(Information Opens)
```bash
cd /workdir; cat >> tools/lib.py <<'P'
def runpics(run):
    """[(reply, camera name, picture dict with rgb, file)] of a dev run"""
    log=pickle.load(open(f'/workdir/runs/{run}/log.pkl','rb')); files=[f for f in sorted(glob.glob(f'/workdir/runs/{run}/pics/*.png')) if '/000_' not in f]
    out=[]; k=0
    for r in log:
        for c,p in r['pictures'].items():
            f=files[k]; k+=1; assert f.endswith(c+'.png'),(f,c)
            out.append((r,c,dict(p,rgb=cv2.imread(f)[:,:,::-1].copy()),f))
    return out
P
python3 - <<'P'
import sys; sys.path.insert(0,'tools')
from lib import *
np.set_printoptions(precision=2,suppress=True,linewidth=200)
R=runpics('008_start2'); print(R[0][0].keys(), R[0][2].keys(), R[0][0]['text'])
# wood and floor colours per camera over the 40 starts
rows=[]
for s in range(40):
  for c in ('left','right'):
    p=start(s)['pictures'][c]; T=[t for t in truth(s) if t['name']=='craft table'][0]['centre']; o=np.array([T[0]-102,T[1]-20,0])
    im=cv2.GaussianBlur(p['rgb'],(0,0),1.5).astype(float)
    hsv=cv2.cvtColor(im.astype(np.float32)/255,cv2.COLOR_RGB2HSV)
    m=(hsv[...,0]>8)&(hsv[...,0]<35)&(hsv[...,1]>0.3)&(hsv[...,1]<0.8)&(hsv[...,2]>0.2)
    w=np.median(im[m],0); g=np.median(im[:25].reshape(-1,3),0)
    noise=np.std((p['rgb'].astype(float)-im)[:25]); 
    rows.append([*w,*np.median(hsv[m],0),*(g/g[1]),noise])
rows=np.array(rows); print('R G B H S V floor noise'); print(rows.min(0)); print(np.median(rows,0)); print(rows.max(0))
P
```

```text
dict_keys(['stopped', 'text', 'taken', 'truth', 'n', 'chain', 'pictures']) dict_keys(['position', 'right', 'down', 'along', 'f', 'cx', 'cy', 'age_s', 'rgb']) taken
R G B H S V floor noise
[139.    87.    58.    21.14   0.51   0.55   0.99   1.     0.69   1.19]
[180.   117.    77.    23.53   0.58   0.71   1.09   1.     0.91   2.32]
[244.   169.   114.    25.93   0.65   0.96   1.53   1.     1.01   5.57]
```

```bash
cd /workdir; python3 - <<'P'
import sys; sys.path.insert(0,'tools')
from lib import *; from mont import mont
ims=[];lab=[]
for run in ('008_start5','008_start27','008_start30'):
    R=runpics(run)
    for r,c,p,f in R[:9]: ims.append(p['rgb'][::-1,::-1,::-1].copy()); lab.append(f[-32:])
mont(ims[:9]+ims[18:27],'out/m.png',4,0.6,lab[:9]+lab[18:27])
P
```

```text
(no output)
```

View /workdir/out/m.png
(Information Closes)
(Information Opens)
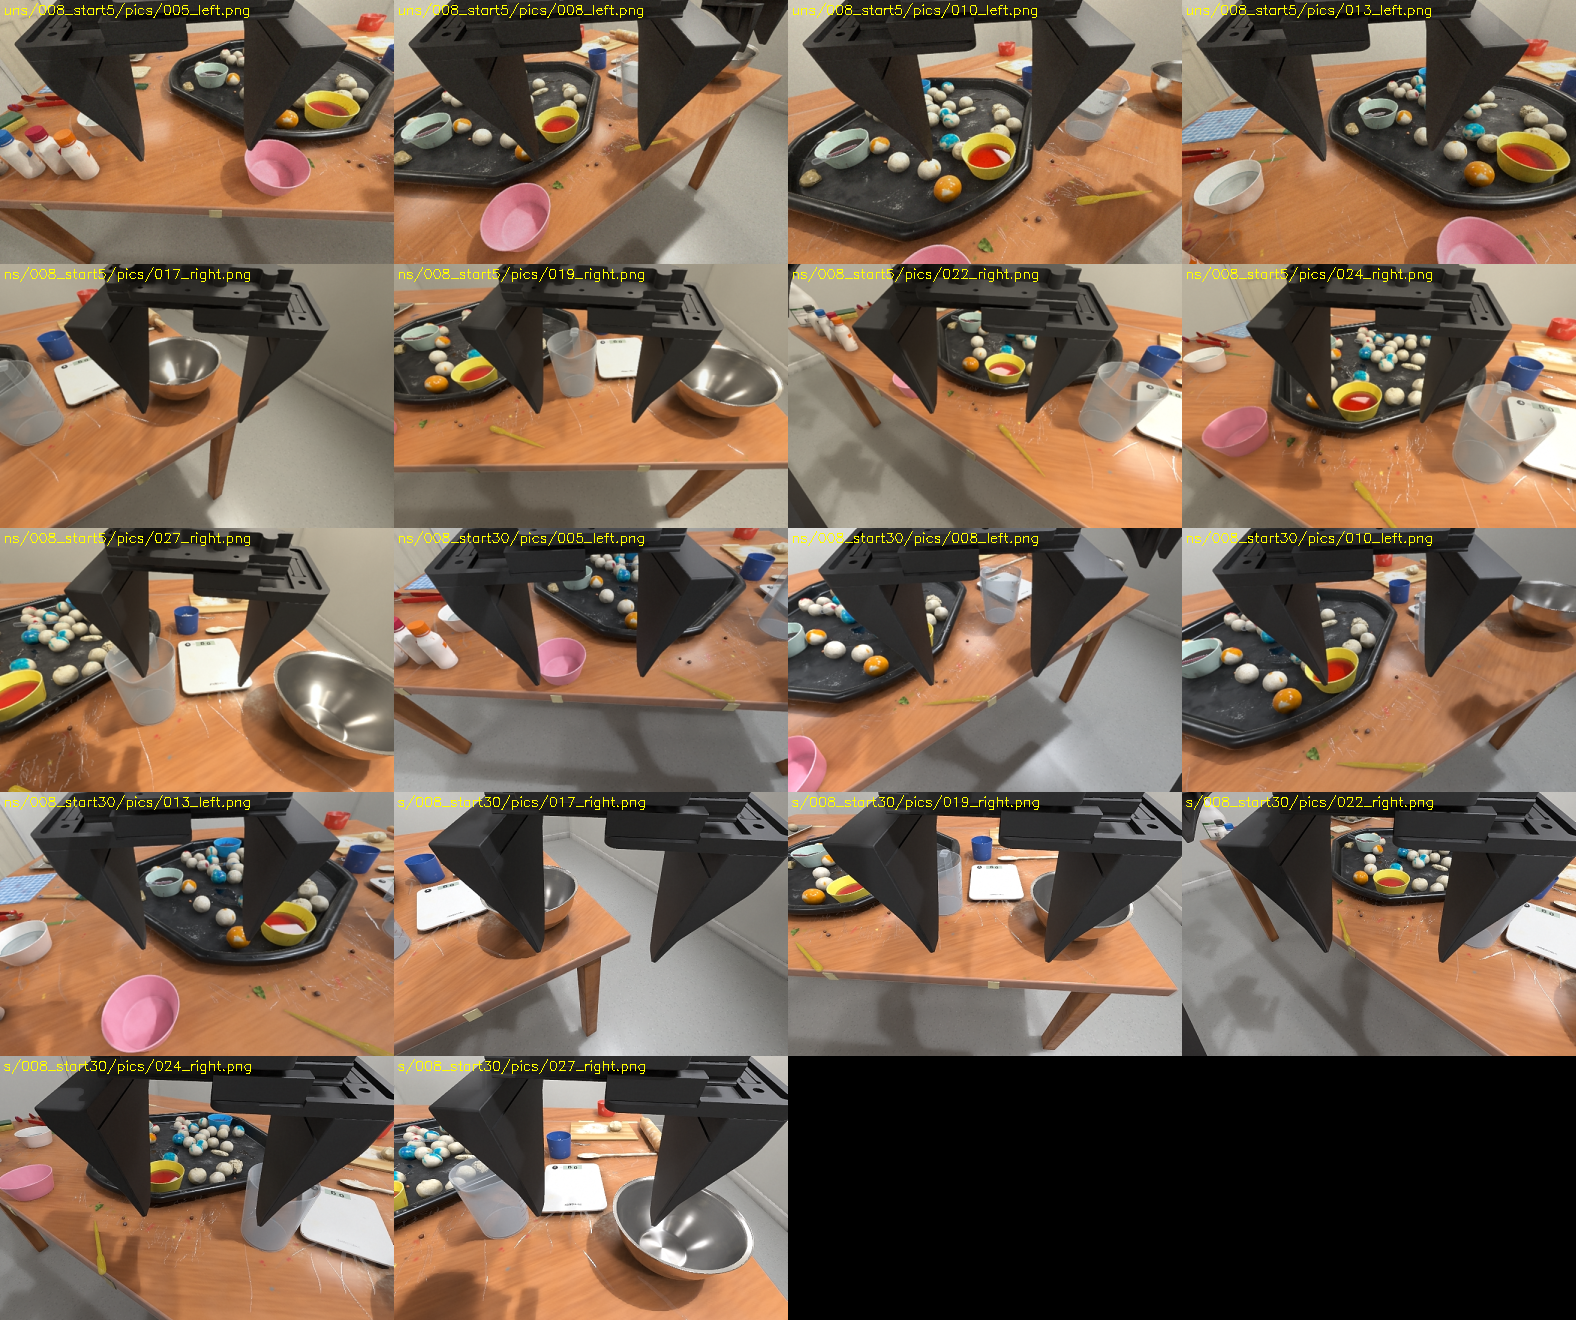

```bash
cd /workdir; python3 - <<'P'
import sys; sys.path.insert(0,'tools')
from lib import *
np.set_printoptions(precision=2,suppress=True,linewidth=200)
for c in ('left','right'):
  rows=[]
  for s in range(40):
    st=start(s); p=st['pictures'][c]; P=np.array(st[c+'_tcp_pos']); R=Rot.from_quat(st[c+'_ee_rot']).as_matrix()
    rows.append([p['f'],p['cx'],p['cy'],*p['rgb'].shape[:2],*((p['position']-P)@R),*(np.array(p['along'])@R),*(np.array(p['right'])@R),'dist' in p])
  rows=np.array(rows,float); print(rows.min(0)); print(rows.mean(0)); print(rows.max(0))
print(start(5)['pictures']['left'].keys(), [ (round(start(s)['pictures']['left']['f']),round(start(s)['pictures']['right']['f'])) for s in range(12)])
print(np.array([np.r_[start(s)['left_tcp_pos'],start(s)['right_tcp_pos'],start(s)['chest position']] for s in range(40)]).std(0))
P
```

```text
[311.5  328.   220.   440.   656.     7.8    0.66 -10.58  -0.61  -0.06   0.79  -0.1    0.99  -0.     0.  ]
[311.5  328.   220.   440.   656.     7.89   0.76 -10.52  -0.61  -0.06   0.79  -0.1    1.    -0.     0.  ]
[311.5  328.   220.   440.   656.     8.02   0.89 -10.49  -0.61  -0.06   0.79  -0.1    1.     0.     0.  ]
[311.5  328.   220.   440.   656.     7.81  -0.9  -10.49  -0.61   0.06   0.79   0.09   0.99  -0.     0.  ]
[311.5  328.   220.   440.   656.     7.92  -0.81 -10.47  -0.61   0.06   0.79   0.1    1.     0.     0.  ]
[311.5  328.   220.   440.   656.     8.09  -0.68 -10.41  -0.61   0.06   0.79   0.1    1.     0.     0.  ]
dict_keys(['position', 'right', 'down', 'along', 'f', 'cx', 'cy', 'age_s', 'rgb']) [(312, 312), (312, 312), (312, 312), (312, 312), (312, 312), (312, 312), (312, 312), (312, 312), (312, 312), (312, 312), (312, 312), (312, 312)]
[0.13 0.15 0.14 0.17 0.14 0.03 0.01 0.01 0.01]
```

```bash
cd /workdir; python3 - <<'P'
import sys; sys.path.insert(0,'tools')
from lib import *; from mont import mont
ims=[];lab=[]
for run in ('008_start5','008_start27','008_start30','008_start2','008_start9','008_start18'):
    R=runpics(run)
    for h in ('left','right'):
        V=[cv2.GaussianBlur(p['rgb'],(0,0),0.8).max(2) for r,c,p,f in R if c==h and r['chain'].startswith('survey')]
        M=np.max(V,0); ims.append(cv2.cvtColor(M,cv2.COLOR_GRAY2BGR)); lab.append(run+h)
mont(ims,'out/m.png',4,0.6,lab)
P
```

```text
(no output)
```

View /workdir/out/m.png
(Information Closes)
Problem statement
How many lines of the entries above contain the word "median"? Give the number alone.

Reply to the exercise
3